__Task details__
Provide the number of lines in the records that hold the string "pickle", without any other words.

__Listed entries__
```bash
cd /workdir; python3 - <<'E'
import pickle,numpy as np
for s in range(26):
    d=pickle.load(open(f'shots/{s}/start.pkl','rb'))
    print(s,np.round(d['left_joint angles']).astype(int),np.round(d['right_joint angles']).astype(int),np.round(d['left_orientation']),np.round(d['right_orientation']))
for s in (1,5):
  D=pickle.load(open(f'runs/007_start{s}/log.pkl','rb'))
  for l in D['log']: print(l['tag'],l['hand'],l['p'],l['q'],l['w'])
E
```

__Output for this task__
3